Evolution: Bad Economics

by David Mateer on July 9, 2002

A riddle illustrating the idea of molecules-to-man evolution.

Consider the following riddle:

A man starts a business selling widgets. It costs $15 to produce each widget, and he sells them for $13. The man receives no income other than the proceeds from the business. Yet, after ten years of running the business, the man becomes a millionaire. How is this possible?

The answer: Before starting the business, the man was a billionaire.

There are striking similarities between this man’s business and the idea of molecules-to-man evolution. Evolutionists postulate that over millions of years, simple organisms containing minimal information evolved into increasingly complicated creatures. This uphill progression requires a continual net increase in the amount of genetic information. The problem is that the currently popular mechanisms of evolution (natural selection and mutation) result in an increase of information only in the imaginations of evolutionists. Observational science has demonstrated repeatedly that these processes reduce information or at best shuffle existing information.1

As information scientist Dr Werner Gitt has observed,

“There is no known law of nature, no known process and no known sequence of events which can cause information to originate by itself in matter.”2

The reason that the riddle of the widgets is difficult is because of a critical piece of information that is deliberately withheld. If we had started the riddle by saying, “There was a certain billionaire who decided to start a business,” then the mystery of the riddle is removed.

We can clearly see around us that the world is full of design, information and diversity—it is a “millionaire” world. Because evolutionists are committed to a naturalistic explanation, they conclude, “Isn’t evolution amazing? Look at what it has created!” Yet common sense and observational science tell us that the very processes in which the evolutionist trusts are going the wrong way—losing information. Thus, it’s a mystery, and many resign themselves to, “Well, given enough time, anything is possible.” This is not a solution, merely a cop-out.
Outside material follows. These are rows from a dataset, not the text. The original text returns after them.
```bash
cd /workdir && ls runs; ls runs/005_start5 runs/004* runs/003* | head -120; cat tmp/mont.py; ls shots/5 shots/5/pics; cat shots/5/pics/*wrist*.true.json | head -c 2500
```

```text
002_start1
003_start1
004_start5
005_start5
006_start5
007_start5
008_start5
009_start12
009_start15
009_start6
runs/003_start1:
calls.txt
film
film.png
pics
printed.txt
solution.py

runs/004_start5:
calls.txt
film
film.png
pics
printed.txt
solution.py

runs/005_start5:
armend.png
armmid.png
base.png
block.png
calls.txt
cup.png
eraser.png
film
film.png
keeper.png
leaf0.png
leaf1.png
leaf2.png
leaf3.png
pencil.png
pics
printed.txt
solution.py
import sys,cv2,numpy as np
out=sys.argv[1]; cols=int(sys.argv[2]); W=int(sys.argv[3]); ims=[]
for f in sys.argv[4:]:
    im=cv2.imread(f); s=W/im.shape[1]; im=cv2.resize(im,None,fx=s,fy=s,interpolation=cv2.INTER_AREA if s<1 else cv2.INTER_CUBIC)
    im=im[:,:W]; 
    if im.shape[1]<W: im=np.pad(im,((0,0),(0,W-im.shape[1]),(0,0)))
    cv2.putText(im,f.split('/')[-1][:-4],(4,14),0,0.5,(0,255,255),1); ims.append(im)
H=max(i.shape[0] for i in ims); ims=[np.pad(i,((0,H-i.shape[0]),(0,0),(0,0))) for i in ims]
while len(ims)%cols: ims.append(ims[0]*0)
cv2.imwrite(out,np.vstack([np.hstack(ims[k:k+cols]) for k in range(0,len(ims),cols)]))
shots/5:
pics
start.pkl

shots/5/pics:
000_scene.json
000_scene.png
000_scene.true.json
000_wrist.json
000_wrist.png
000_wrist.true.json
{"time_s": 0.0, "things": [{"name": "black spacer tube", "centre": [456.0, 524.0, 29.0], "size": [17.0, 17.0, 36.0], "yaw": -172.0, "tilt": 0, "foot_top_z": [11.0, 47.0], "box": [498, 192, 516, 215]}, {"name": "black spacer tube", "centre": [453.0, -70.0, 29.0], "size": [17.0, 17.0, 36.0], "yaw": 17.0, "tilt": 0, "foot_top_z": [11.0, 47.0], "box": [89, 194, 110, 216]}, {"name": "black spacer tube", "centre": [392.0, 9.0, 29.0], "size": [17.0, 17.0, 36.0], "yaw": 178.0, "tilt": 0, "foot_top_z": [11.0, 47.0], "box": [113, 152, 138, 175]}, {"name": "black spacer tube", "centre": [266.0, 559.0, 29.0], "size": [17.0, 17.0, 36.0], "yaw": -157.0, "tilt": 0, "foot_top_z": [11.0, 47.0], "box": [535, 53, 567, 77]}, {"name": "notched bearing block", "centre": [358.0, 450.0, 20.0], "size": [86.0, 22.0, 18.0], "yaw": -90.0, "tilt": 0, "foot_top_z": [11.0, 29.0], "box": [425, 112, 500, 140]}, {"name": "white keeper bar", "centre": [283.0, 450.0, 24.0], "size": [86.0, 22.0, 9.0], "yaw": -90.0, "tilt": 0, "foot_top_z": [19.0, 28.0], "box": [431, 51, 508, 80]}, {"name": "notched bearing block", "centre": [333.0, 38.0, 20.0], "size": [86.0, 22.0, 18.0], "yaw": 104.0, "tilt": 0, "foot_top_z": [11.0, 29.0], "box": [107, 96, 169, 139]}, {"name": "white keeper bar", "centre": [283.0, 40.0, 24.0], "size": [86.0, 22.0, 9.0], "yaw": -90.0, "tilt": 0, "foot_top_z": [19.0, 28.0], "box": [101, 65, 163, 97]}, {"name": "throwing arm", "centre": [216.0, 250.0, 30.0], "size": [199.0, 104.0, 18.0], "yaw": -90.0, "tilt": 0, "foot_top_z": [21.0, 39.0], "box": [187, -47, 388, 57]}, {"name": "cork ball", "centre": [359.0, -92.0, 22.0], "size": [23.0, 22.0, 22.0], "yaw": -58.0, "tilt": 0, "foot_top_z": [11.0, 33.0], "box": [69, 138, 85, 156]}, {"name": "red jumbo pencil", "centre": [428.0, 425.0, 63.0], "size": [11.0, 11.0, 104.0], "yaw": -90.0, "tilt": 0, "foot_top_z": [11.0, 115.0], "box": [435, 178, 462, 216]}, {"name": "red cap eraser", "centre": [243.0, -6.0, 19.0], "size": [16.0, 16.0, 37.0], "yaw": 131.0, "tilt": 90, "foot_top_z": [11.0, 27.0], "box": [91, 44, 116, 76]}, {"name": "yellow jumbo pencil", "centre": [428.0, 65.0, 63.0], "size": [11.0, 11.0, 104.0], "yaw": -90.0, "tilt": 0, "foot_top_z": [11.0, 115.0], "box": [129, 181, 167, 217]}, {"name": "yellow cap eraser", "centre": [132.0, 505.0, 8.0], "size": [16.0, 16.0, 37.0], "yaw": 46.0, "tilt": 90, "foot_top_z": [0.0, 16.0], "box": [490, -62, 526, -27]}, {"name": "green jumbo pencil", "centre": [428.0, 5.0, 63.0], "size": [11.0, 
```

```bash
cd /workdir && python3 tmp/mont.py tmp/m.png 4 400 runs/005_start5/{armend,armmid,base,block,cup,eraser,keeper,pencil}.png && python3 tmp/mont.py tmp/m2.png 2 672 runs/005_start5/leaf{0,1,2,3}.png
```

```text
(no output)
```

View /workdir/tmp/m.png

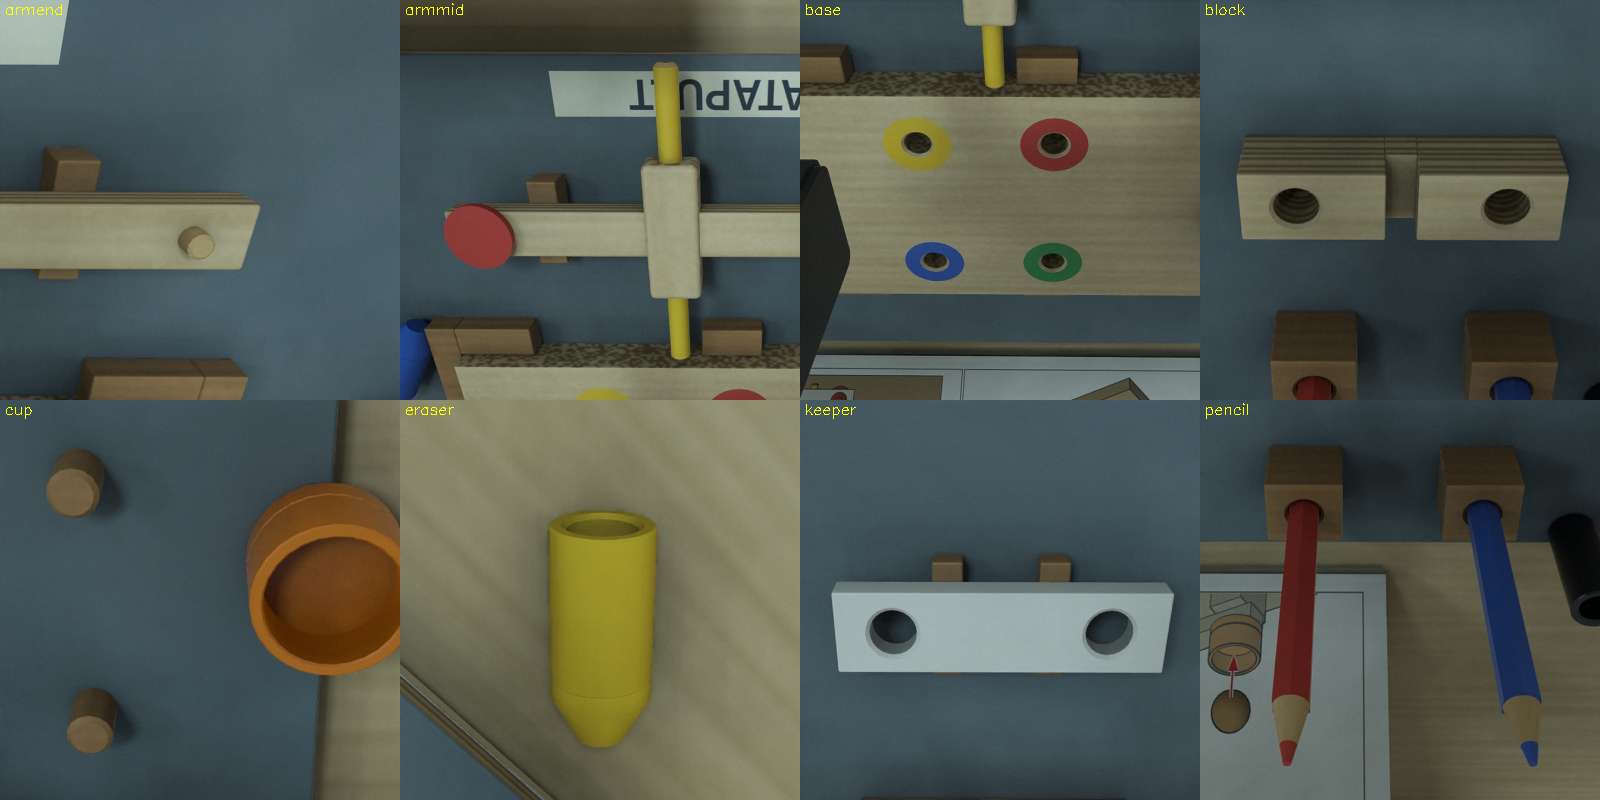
The Bible provides the critical information that the world suppresses. It is true that the world we see today is a “millionaire” world, but God originally created a “billionaire” world. We read that after the sixth day, God declared everything “very good.” There was no death, disease, or suffering. Today, as a result of sin, the world is cursed, although we see a remnant of the original beauty. The world and all its creatures are suffering—we are on the way down, not on the way up. What we read in God’s Word agrees with what we see in God’s world. When we start with the Bible’s revelation about creation, the “riddle” is solved.

The same principle applies to the “mystery of the gospel” (Ephesians 6:19). For many, their sinful nature tells them that they must do something to earn salvation. If only they can do “enough” good deeds, “enough” ceremonial works, get baptized, or eat the right foods, then they will be right with God. The problem is that they continually fall into lust, anger, deceit, adultery, pride, theft, selfishness, and a host of other sins of which their conscience convicts them. Thus, their efforts at self-righteousness are futile; they merely store up wrath against themselves, which the individual will have to pay in an eternal hell.

Once again, the Bible provides the critical information that is suppressed. All have personally offended God, and have earned His wrath. Yet Jesus Christ bore this wrath for us, taking our punishment, so that His righteousness might be imputed to us. Once this information is understood, the “mystery” is solved. Our conscience is not telling us what is right and wrong so that we can earn our salvation—it is convicting sinners so that they will trust in the necessary and sufficient sacrifice of Christ (Romans 2:14-16, Galatians 3:24-25).

For more information:

Footnotes

  1. Although it has never been observed, it is theoretically possible that a mutational change could marginally increase the amount of genetic information. But any marginal increase would be overwhelmed by the continual downward regression. Evolution requires an ongoing net informational increase, the exact opposite of what we observe. See the question and answer page on mutations for refutations of commonly cited examples of increasing information.
  2. Dr Werner Gitt, In the Beginning was Information, Christliche Literatur-Verbreitung e. V.: Bielefeld, Germany, 1997, p. 107.